DAW00238 - Development of lupin molecular markers tagging yield QTL genes and yield-related phenology traits
Project Start Date
30 June 2014
Project End Date
30 June 2019
Western Australian Agriculture Authority (WAAA)
Lupin is the most important grain legume in Australia for acid, well drained, light textured soils in southern Australia. They provide a viable break crop in Australian crop rotations by facilitating disease and weed control in cereal rotations as well as providing legume nitrogen inputs and on-farm stubble and seed for stock feed. Prices received for lupins over the past 10 years has averaged only $250/tonne. Crop input costs have been rising thus leading to lower profitability for lupin.

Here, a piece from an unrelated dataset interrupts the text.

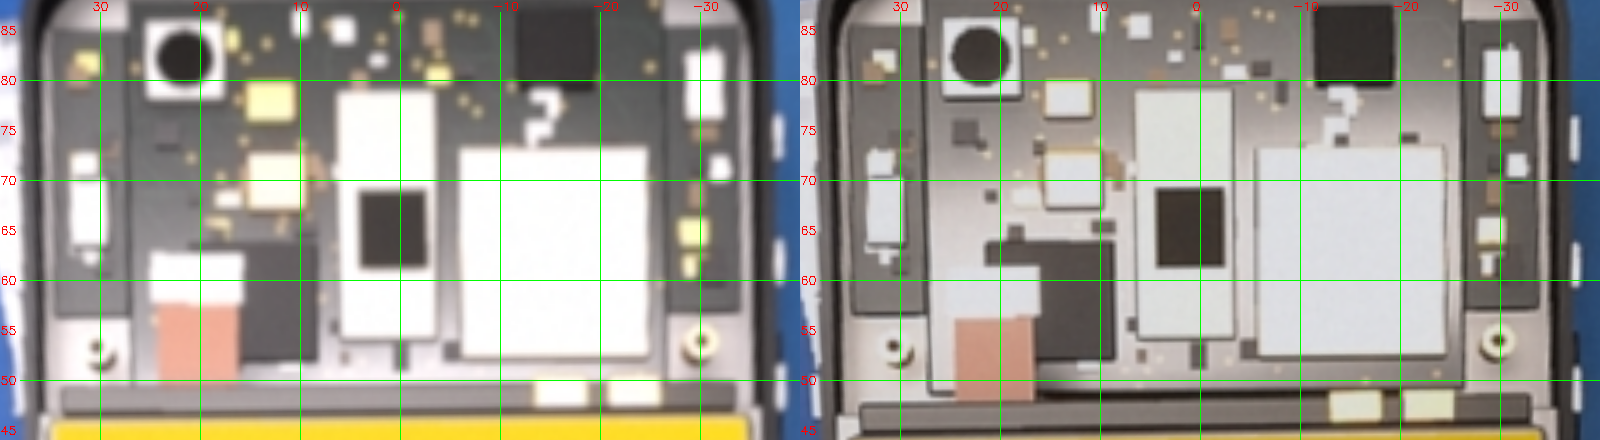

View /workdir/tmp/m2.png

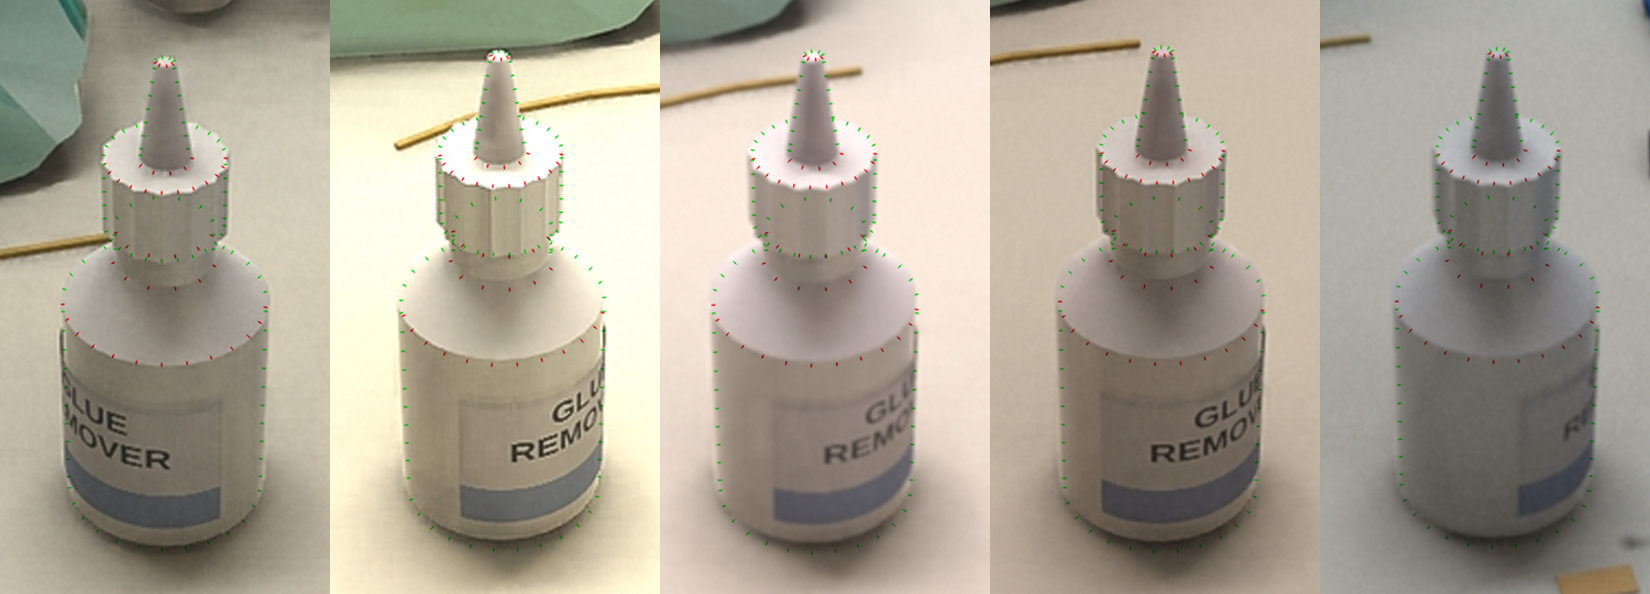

Efforts to both increase the price in world commodity markets as well as increasing grain yield in lupins are needed to enhance the appeal of lupins as a profitable and sustainable crop option in farming systems. Yield improvements are required in both current and potential lupin growing regions across Australia. New yield-related genes are required to complement existing yield progress over 40 years of breeding since the first fully domesticated, early flowering cultivar in Australia was released in 1973. This project aims to increase breeding efficiency for higher yield by developing molecular markers for yield and yield-promoting traits in narrow-leafed lupin and additionally to provide new yield, phenology, plant vigour and drought tolerance related traits to the core lupin breeding program.